Warming up for a physical activity is necessary and will aid in performance and reduce risk of injury.
Your warmup should accomplish the following things.
- Allow you to practice the movement pattern(s) and skills corresponding to the task you are about to undertake.
- Increase the heart rate to increase blood flow and body temperature.
- Be of incrementally increasing intensity building up to the maximum intensity needed to perform the activity in question.
- Allow these the previous goals to accomplished in a timely manner. Aim for 5-8 minutes, this may become longer as you become more experienced, thus your working weights being heavier.
Your warmup does NOT need to be the following.
- 20 minutes mobility or “prehab” drills.
- Of such a high volume that you are unable to perform your workout.
- Take your heart rate to above 90% of its maximum.
These things are either a waste of time or will detract from your ability to lift more weight than you did last time. Neither are desirable outcomes.
So here are some general rules for warming up for lifting.
- Start as light as you can
- For The Squat, this might be the empty bar, an air squat or even 1an assisted squat.
- For The Bench Press and The Press, this will be the empty bar for most people, use a lighter aluminium bar if you work sets are less than 30kg/65lbs.
- For The Deadlift, the empty bar for some “floating” deadlifts, then start to go up in weight.
- The sets and reps could be as follows.
- 2-3 sets of 5-10 reps with “empty bar”.
- 1×5 @ 30-50% of your working weight
- 1×5 @ 65%
- 1×3 @ 80%
- 1×2 @ 90-95%
- Then do your works sets, or top set and back offs.
- So, if you are squatting 120kg for 3×5 your warmups might look like this;
- Empty bar, 2×5
- 60kg, 1×5
- 80kg, 1×5
- 100kg, 1×3
- 110kg, 1×2
- 2-3 minutes rest, then do your work sets.
For beginners warm up sets should be done with as little rest as possible. With just enough time to change the weight on the bar then continue. As you get stronger and more experienced your warmup sets will get heavier, and you may need to take slightly more time between sets as you increase the weight on the bar. You also may need more warmup sets as you get stronger.
Learn your body.
If you are reading this article, you are most likely a beginner lifter. So, take the above advice as it is intended, as a guide to get your started. But we are each individuals, so adapt it to yourself. Just do not let your warmup drift so far from the above protocol that it is taking any more than 15 minutes. If you have specific mobility or strength deficiencies that need to be address, I suggest that you book a consultation (see the button below) with either myself or a coach near you to get those remedied as quickly as possible and you can get on with productive training.

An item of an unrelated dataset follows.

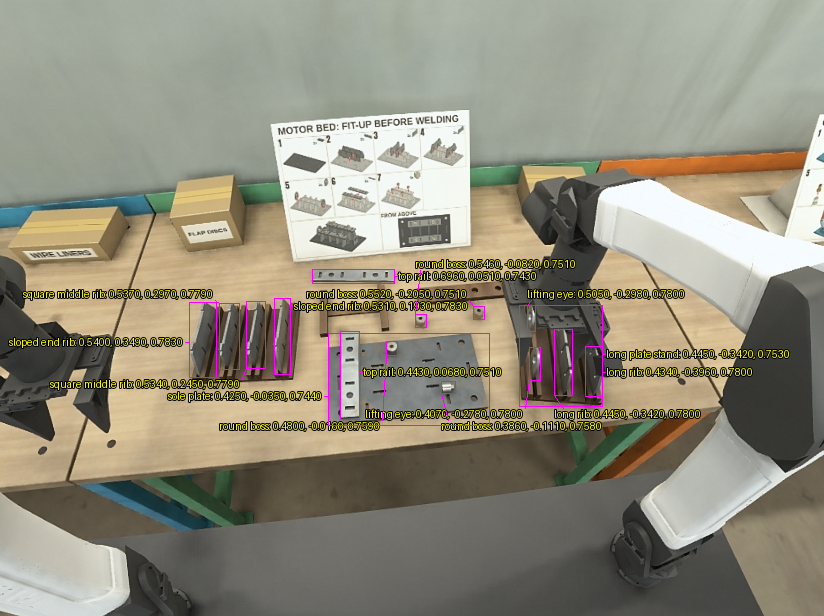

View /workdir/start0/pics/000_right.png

If you have some accumulated injuries that need a little bit more attention during your warmup, then experiment and see what the most efficient way is to warm them up. If you have tight shoulders and find back squatting uncomfortable you may need to high bar squat until you are able to spend time gaining the shoulder mobility to get the bar properly secured to squat in a low bar position. And just so you know, the best exercise for gaining mobility to squat is the squat itself. And you can find the “Horn Stretch” video here.
Most people do not have severe enough “mobility” issues that require any more than a couple of months to resolve if they can be resolved at all. There may be some circumstances that require a permanent work around.
If you are a trainee with severe kyphosis (rounding of the upper back) you may require the use of a Safety Bar to squat. Or if you have extreme levels of adiposity around the waist (big belly) you may struggle to get into position for the Deadlift, so the use of rack pulls, or block pulls, would be appropriate for you. Alternative arrangements do sometimes need to be made; I may draft an article on that at some point.
How to warm up in warm or cold temperatures.
In a warm environment you may need fewer warm up sets, in a cold environment you may need significantly more.
For warm weather make sure you are well hydrated as you will be losing fluids through general perspiration. When you are working out this will increase by a significant amount. Make sure you consider that sweat is more than just water and you get a reliable source of electrolytes in your diet or through a supplement.
For wintry weather, especially if you are working out in a garage gym that is not insulated or heated, make sure you start off with plenty of layers on, so that you can take some off as you warm up. A cotton hooded jumper and a pair of sweatpants/joggers on top, with a t shirt and shorts on underneath is good place to start. Make sure that they are loose enough to move well in, but so loose they get in the way.
Also, several thin layers are better than one large layer. You can adjust how much you need as you get warmer through your workout. Just remember to dress appropriately, and everything should go fine. And if you work out in an air-conditioned gym with water fountains and showers well, aren’t you lucky.